Many business owners rarely think that health insurance fraud will happen in their company but the fact remains that insurance
fraud, waste and abuse happens across the board in companies large and small and is costing America’s health care system billions of dollars.
Insurance fraud, waste and abuse is estimated to take up at least 10 percent of total health care dollars spent with an estimated total
of $260 billion annually by 2010, says Cissy Walker, director of audit services for AvMed Health Plans of Gainesville. “Health care fraud,
waste and abuse is a menace to each person, their family and the future of health care,” says Walker. “It results in higher premiums or
fewer benefits, higher co-payments and even higher taxes.”
Smart Business spoke with Walker about the serious problem of health insurance fraud and what businesses can do to prevent it.
Could you give an example of the financial impact of fraud and abuse on the average insurance premium?

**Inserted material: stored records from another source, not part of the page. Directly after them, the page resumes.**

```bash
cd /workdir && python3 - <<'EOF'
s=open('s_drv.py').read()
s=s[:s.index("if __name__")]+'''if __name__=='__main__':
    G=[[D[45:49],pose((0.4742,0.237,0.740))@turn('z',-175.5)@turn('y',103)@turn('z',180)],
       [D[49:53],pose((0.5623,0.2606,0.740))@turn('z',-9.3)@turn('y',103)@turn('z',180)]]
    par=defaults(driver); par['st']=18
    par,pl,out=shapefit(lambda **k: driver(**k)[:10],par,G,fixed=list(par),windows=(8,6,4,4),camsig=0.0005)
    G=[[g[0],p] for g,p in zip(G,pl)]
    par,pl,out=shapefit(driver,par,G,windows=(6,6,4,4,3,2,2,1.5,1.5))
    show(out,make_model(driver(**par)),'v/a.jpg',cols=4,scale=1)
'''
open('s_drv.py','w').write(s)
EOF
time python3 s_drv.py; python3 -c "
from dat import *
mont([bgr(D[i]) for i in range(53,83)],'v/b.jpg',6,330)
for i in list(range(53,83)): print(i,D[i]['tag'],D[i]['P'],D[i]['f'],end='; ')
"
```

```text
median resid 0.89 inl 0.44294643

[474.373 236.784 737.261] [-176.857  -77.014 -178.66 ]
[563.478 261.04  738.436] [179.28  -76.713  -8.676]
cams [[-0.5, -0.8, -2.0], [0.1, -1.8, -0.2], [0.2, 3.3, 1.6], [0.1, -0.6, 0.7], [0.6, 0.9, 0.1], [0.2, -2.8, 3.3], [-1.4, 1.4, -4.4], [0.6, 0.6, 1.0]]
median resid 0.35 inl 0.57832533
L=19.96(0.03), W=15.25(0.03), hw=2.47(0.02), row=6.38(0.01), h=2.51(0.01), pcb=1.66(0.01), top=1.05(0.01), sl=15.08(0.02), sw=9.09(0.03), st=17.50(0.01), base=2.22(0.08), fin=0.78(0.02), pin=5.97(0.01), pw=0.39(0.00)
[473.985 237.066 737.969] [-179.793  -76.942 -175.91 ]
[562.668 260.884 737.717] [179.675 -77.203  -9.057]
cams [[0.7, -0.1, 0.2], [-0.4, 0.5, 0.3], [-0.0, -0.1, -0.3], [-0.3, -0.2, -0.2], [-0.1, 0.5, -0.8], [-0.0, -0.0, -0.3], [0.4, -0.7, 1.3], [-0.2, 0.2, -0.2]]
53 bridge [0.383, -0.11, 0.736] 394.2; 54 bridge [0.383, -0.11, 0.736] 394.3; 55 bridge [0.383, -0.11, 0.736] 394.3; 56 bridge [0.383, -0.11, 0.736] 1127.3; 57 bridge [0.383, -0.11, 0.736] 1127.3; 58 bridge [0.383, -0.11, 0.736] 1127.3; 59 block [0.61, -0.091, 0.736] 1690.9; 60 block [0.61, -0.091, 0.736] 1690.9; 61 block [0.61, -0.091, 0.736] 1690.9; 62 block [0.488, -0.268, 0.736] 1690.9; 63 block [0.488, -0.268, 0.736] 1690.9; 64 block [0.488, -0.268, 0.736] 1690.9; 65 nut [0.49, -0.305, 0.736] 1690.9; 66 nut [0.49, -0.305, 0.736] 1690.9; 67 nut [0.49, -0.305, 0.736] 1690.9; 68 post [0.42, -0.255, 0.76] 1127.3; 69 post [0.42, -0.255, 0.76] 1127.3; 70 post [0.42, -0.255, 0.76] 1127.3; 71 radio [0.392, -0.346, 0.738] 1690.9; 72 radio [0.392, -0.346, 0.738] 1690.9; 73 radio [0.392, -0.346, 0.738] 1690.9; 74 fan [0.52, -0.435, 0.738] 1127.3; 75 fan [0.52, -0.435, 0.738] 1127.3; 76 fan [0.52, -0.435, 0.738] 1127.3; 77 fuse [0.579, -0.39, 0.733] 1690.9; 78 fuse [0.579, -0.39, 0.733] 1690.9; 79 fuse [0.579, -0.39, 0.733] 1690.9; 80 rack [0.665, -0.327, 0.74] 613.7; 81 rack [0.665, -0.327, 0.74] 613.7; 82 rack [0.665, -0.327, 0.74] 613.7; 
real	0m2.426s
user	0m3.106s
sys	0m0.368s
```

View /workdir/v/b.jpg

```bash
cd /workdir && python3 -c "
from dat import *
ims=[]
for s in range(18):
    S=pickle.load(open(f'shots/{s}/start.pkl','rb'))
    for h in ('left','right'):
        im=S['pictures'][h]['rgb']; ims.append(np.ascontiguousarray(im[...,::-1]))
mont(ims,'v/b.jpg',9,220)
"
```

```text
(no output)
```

As I mentioned, about 10 percent to 12 percent of total health care dollars are to cover fraud, waste and abuse. For example, of the $1.7
trillion spent on health care in 2004, 11 percent directly relates to prescription drugs. Approximately 11 million people are on prescription drugs without a medical need supporting the drug.
What are some ways that business owners and employees can detect and prevent insurance fraud?
As part of their compliance program, they can establish a rational, integrated, control-oriented anti-fraud program. Of major importance
is education and awareness of detection and prevention. Companies need an active fraud awareness program to include a well-publicized referral system that allows employees to report any suspect fraud, waste and abuse. Anonymity and nonretaliation must be assured,
as appropriate for reporters.
Businesses need to implement mandatory annual training for every level within the organization to include awareness for detection,
prevention and a referral system. Sharing facts with employees of the financial impact to consumers along with examples of current
fraud trends in the nation often is not only an eye-opener, but can discourage waste and abuse and help prevent fraud.
What, exactly, is considered health care fraud and abuse?
Fraud is the intentional deception or misrepresentation that an individual or entity knows to be false or does not believe to be true and
makes, knowing the deception could result in some unauthorized benefit to him/herself or some other person. The five elements of fraud
include false representation, knowledge of its falsity, intent to defraud, justifiable reliance by the intended victim, and results in damage.
Similar, abuses are practices by facilities, physicians and suppliers that while not usually considered fraudulent are nevertheless
inconsistent with accepted medical, business and fiscal practices.
An error is the unintentional deviation from accuracy that affects claim adjudication such as unintentional billing error, incorrect procedure code, date of service error, incorrect member name or claim form mistake.
What is common among members of a health care provider, or employees of a company that provides health care?
There are many trends including loaning a health care identification card, enrolling non-eligible person(s), using stolen prescription
pads, altering prescriptions, and excessive emergency room visits (in order to obtain) controlled substances.
What are some other common fraud and abuse trends?
They include: inflating costs (such as supplies and equipment), failure to report overpayments, seeking reimbursements for costs
not related to patient care, failing to disclose relationships between business entities, and upcoding using a code identifying a more
complex diagnosis and/or procedure than what accurately reflects the patient’s condition and/or services provided, resulting in
Pharmacies can bill for higher supply than dispensed or bill for drugs not picked up. Other scams include billing for brand-name versus generic, excessive quantity dispensed, price fraud, and kickbacks using manufacturers’ products.
Physicians are also not exempt from participating in fraud schemes, to include performing medically unnecessary procedures, accepting kickbacks or bribery, billing free services, duplicating billing, waiver co-payments or deductible, misrepresenting a claim, selling filled
prescriptions on the black market, prescribing to self or family and over-prescribing to patients.